How can yoga help relieve your headaches?  Oh, let me count the ways:

  1. It relaxes the muscles around your chest, ribs, shoulders and neck.  These are the same muscles that get tight and cause headache symptoms.
  2. Yoga helps reduce your stress.  When you’re feeling all stressed, your muscles “clamp down” on nerves that go to your head.
  3. It helps strengthen the muscles of your backside and makes you long and strong; it creates muscular balance.  A strong back and a long, strong body helps you have good posture.  Good posture, with your head over your body instead of out in front, reduces headaches.
  4. Yoga gets your circulation moving and that helps move the metabolic (body) wastes out of your body.  It reduces swelling which can also be a cause for head pain.
  5. It helps you become more “in tune” with your body.  When your muscles start to complain or your head starts to hurt, you will be able to figure out the cause and correct it.
  6. Yoga can help reduce your blood pressure, but if you are having high blood pressure headaches, you’d better get to a doctor immediately!

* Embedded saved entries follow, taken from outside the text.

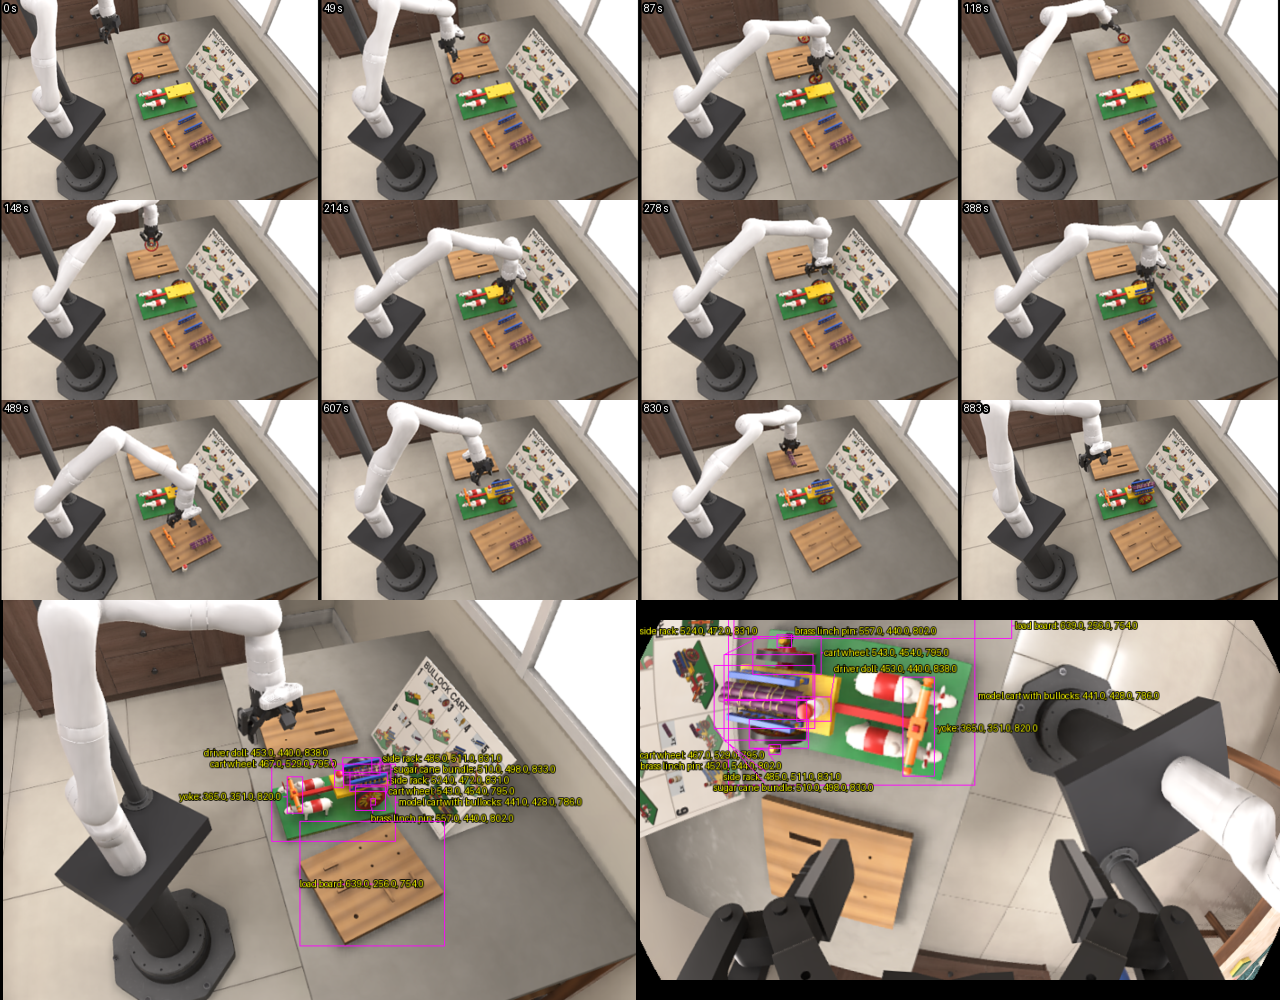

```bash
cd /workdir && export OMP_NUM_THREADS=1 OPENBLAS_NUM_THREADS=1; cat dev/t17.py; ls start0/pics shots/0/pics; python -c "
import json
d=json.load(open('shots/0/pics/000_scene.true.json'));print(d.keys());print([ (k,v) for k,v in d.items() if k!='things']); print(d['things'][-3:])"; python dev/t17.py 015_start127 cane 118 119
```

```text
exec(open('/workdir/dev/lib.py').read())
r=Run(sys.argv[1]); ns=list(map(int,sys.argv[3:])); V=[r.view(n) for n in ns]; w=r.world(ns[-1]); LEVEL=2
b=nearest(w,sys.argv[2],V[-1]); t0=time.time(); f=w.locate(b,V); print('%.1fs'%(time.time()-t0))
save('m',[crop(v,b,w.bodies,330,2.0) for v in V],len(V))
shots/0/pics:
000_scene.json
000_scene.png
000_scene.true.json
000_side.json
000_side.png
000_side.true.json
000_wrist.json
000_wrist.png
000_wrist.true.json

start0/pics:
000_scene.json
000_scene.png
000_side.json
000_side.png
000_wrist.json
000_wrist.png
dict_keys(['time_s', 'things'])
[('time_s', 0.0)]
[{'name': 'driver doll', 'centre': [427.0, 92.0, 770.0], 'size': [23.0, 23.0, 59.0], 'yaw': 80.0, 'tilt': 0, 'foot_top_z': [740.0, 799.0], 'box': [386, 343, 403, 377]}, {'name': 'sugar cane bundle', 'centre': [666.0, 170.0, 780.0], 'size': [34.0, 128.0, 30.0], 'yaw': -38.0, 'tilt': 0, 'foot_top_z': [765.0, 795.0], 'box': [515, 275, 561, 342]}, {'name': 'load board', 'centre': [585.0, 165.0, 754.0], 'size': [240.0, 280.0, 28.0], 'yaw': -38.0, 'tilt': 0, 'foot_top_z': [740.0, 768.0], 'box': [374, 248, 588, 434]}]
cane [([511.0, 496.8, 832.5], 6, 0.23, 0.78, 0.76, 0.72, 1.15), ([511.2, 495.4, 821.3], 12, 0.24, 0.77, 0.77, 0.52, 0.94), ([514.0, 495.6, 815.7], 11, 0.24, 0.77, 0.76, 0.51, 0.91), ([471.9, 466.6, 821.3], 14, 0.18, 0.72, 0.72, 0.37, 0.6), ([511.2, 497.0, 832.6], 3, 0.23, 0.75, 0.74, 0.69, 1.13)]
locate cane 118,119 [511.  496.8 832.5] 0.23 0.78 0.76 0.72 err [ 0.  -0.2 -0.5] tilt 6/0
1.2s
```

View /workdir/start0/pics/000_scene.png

Yoga is a full-body stretching and strengthening movement program with a lot of benefits.

If you take a class, always remember:  It’s your body.  If a move doesn’t feel appropriate to you, or feels like it will make your head hurt or your headache feel worse, DON’T DO IT.  Instead, practice a different movement (pose) or breathing.

So, yoga helps take the pressure off the muscles around your head and neck, and helps you relax, and reduces stress, and improves your breathing (shallow breathing could also be a cause of your headaches by not giving you enough oxygen.)

That’s how yoga can help you get rid of your headaches.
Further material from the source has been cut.